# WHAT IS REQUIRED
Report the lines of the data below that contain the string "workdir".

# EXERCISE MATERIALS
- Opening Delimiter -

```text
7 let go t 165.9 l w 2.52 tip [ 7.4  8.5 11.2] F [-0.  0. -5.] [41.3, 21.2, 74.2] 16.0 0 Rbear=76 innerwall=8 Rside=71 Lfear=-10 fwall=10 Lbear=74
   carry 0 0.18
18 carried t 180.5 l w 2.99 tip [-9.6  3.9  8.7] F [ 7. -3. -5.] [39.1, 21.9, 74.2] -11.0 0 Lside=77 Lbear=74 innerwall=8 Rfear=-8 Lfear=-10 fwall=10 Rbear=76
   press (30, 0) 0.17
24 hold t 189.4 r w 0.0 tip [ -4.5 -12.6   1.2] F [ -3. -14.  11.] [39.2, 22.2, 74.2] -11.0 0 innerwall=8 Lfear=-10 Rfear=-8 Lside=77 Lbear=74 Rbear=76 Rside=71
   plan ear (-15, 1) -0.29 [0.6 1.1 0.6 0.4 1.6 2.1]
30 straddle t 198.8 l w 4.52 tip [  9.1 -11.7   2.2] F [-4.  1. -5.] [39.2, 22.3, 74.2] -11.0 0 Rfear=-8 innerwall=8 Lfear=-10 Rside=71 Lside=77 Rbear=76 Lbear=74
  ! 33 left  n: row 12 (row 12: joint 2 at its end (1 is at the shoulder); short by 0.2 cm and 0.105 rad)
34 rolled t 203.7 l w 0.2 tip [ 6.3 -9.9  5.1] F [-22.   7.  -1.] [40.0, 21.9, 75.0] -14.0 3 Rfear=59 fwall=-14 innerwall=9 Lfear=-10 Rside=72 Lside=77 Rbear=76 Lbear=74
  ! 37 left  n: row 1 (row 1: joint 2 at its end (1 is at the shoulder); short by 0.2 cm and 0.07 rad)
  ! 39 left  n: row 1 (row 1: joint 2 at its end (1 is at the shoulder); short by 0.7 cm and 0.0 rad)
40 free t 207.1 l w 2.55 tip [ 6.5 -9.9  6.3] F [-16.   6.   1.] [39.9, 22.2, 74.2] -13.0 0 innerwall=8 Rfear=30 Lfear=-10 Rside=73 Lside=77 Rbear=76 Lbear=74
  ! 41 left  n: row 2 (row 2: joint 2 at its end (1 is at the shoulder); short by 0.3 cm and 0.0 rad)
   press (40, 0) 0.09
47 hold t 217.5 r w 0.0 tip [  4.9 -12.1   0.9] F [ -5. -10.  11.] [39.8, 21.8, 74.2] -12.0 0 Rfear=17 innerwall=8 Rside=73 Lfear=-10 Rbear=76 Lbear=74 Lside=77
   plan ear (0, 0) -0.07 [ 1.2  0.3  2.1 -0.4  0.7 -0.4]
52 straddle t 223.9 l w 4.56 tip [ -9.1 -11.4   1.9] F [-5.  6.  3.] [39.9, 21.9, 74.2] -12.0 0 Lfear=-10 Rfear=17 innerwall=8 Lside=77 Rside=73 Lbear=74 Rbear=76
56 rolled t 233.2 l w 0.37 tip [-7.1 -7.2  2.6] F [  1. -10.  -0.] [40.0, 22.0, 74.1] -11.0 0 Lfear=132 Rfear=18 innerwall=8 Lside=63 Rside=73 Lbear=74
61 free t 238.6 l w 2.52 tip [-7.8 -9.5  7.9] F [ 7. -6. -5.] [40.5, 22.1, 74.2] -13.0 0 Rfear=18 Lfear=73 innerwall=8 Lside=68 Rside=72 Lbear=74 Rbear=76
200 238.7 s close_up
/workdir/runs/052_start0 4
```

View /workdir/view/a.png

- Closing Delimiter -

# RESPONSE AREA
/workdir/runs/052_start0 4
View /workdir/view/a.png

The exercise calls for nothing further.